La primera vez que había visto a Nascimonte, en las desconocidas ruinas de cierta ciudad metamorfa situada en el desierto al suroeste del Laberinto, el duque bandolero iba ataviado con una llamativa casaca y unos calzones confeccionados con la piel recia y rojiza de alguna criatura del desierto, más bien ratonil, y una gorra de piel amarilla bastante ridícula. En aquella época, arruinado y expulsado de sus posesiones por la destructividad cruel de los partidarios del falso lord Valentine que habían recorrido la zona mientras el usurpador realizaba el gran desfile, Nascimonte se había iniciado en la práctica de asaltar a los viajeros del desierto. En este momento volvía a ser amo de sus tierras y podía vestirse, si así lo deseaba, con sedas y terciopelos y acicalarse con amuletos de plumas y monóculos; pero allí estaba el duque, ataviado con las mismas prendas absurdas y zarrapastrosas que fueron sus favoritas durante los años de exilio. Nascimonte siempre había sido hombre de magnífico estilo y, pensó Valentine, elegir una indumentaria tan nostálgica en un día como aquel era simplemente una muestra de estilo.
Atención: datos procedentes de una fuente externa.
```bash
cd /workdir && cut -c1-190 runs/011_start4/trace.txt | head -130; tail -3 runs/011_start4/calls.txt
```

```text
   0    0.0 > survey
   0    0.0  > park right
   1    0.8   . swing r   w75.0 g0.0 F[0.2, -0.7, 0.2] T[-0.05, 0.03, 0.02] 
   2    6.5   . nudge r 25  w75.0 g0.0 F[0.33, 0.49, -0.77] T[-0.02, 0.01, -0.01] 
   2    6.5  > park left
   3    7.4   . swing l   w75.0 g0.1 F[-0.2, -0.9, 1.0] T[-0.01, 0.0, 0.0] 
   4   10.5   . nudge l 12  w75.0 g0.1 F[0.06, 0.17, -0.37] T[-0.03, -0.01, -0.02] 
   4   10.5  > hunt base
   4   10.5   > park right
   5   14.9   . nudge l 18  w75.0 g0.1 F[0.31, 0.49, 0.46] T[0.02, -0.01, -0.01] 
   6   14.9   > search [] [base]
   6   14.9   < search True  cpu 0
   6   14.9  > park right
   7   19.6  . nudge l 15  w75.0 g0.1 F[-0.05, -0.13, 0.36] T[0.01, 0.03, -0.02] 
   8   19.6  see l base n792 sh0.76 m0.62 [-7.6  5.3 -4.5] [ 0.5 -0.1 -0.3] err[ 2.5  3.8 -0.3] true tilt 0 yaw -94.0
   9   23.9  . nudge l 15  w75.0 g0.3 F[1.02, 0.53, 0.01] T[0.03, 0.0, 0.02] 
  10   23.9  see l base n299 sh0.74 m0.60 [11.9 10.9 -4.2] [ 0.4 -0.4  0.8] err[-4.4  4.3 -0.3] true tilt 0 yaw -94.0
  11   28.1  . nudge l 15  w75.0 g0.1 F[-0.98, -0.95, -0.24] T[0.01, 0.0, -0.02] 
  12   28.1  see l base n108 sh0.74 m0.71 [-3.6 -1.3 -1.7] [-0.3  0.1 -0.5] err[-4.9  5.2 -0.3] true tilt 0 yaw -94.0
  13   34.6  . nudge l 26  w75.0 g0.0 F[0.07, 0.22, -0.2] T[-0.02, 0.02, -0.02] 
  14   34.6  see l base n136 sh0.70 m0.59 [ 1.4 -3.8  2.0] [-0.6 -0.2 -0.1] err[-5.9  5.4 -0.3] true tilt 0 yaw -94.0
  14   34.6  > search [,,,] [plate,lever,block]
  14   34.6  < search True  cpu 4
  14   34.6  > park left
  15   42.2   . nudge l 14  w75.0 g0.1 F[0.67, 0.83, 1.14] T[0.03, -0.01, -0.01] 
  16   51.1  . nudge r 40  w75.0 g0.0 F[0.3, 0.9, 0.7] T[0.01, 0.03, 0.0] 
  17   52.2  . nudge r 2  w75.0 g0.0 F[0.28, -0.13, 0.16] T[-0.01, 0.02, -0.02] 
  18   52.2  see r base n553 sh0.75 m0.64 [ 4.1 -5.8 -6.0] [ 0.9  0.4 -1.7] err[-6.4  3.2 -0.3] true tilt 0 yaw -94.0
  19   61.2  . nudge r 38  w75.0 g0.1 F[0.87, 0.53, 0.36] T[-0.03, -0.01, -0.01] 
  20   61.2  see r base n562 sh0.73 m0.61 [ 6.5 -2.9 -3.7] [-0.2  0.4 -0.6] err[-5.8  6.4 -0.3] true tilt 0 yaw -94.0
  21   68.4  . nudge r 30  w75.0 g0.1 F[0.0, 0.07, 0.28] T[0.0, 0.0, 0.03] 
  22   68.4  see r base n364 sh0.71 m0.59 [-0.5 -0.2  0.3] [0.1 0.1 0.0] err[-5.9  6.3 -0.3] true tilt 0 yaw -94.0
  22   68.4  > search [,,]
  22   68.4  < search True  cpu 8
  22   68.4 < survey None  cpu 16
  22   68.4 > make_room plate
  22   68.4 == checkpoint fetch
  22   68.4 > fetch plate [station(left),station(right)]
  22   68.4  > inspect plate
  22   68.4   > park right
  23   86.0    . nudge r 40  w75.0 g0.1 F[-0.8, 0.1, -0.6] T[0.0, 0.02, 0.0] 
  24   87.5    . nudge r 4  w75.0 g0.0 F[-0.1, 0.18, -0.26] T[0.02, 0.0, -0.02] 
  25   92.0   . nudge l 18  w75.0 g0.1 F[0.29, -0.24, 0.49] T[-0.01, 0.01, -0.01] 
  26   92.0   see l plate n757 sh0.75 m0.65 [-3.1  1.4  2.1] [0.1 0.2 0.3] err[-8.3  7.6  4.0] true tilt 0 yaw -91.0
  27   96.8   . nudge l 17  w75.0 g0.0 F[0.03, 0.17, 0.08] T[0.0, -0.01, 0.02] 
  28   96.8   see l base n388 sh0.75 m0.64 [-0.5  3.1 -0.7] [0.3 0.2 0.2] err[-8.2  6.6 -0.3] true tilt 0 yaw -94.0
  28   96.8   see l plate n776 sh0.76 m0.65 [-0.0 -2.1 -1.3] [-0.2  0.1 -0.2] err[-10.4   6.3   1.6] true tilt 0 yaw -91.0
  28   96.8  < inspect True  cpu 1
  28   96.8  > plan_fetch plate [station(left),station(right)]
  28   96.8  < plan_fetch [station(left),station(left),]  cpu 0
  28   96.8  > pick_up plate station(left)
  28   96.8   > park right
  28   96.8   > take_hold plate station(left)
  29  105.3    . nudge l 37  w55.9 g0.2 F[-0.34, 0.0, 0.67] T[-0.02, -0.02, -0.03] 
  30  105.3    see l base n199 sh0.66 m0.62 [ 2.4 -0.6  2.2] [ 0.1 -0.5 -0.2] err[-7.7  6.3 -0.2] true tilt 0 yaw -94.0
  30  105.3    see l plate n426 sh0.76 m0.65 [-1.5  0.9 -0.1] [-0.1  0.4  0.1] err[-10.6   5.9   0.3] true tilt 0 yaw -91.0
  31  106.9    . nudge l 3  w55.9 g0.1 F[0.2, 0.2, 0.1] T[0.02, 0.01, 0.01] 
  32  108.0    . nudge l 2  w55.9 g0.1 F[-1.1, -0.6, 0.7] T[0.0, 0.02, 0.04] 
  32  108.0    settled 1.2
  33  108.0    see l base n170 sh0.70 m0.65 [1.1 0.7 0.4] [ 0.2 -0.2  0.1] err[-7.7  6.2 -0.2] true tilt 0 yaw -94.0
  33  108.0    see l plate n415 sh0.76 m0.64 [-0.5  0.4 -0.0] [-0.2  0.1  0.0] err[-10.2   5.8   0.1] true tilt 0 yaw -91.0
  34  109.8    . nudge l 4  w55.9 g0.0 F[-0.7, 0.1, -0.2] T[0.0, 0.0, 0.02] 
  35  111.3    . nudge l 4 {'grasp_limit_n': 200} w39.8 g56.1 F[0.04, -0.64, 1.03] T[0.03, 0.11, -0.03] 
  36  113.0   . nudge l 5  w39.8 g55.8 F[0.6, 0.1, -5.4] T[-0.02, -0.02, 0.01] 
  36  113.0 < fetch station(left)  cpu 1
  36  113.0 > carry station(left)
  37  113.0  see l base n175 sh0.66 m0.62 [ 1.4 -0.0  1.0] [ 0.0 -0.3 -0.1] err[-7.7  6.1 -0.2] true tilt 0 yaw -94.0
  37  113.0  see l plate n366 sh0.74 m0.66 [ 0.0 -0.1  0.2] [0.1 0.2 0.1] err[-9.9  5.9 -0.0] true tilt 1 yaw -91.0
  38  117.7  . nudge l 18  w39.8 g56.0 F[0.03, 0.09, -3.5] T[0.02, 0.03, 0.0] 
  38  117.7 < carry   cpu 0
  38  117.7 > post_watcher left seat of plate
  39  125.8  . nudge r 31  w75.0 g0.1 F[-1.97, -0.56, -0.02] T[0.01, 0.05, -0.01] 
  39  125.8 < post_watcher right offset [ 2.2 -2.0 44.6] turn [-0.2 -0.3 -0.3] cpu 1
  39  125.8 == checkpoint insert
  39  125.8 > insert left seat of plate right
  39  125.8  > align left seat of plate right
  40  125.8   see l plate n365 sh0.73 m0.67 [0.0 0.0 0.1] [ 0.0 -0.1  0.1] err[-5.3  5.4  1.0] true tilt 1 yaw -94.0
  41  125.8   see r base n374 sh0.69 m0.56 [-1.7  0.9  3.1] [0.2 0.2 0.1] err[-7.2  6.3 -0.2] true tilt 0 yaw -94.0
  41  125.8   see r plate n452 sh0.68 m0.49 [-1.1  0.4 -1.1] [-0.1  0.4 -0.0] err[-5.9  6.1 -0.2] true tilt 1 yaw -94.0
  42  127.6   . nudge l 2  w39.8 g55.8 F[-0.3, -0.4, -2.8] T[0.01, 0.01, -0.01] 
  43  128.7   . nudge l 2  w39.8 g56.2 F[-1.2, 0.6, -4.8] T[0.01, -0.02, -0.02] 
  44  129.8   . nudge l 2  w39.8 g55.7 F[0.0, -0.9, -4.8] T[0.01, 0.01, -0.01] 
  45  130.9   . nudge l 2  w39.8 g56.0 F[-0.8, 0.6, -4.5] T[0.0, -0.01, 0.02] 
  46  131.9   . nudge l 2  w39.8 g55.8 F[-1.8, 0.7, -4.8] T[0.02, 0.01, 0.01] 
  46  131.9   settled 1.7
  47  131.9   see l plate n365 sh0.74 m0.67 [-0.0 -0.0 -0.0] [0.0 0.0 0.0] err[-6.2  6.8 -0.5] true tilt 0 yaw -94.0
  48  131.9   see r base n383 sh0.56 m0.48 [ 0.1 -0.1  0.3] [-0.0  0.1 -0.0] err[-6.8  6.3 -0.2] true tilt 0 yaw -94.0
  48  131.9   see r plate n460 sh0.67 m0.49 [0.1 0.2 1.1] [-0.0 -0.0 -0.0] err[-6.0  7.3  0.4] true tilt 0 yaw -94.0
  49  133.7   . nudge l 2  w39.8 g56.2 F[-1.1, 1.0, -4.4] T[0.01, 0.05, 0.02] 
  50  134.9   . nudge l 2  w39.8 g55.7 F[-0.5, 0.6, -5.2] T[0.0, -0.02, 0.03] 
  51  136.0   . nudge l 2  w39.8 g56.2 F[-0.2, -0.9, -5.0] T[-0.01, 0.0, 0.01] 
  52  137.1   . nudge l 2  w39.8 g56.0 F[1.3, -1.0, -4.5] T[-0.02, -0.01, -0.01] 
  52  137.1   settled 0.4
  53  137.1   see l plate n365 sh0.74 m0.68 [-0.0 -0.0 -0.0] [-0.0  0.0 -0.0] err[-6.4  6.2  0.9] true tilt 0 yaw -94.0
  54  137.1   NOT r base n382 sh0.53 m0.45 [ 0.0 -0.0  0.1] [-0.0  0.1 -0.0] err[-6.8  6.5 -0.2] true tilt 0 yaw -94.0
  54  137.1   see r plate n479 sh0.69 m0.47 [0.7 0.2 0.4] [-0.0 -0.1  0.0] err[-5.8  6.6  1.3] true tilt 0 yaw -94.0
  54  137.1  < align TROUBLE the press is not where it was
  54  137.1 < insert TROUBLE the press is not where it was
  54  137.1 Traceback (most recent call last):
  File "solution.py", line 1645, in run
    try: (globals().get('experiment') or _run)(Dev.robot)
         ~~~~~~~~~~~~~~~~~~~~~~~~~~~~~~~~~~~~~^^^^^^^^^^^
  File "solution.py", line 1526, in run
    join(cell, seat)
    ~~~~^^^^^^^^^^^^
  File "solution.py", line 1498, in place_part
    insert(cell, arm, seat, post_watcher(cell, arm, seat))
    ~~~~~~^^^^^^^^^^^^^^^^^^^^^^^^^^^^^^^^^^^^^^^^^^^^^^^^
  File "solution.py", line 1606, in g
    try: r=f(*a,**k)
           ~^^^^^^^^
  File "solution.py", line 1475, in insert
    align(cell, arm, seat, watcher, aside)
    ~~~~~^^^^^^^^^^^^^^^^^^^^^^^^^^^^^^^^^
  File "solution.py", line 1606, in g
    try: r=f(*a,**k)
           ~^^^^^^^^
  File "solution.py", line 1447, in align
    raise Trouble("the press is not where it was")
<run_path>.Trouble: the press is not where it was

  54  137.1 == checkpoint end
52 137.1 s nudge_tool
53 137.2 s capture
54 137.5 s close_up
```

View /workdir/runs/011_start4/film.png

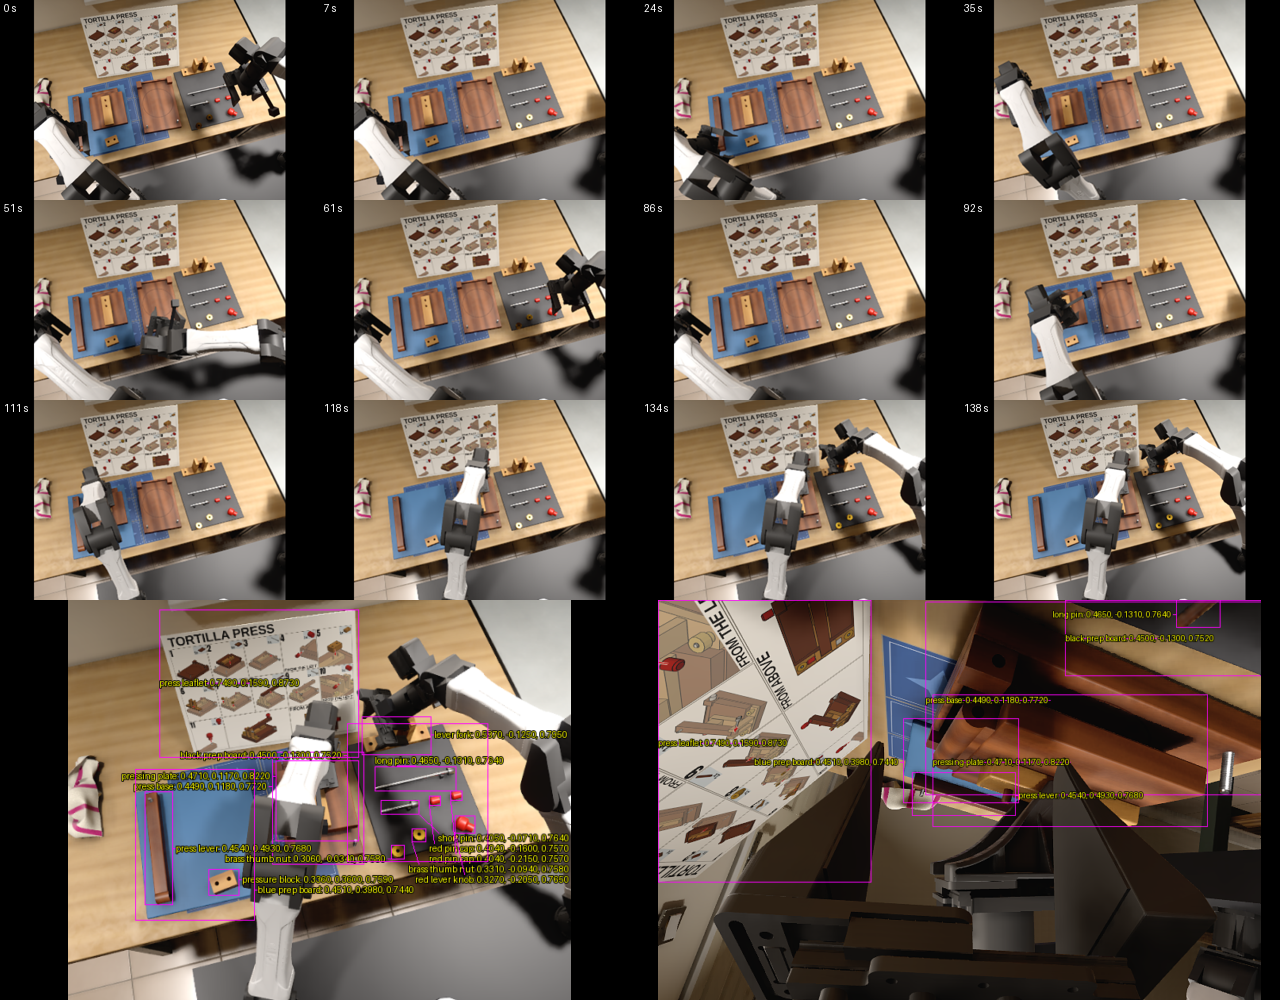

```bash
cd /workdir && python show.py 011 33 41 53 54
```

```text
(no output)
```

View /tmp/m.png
Muchos años habían pasado desde la última vez que se habían visto. A diferencia de casi todas las personas que habían combatido junto a Valentine en los últimos días de la guerra de restauración, Nascimonte se había negado a aceptar su nombramiento como consejero de la Corona en el Monte del Castillo; su único deseo había sido regresar a su tierra ancestral en las estribaciones del monte Ebersinul, muy cerca del lago Marfil. Cosa difícil de lograr, ya que el título de propiedad había pasado legítimamente a otras personas después de que Nascimonte lo perdiera ilegítimamente. Sin embargo el gobierno de lord Valentine, en los años siguientes a la restauración de la Corona, había tenido que dedicar mucho tiempo a tales jeroglíficos y finalmente Nascimonte recuperó todo cuanto había sido suyo.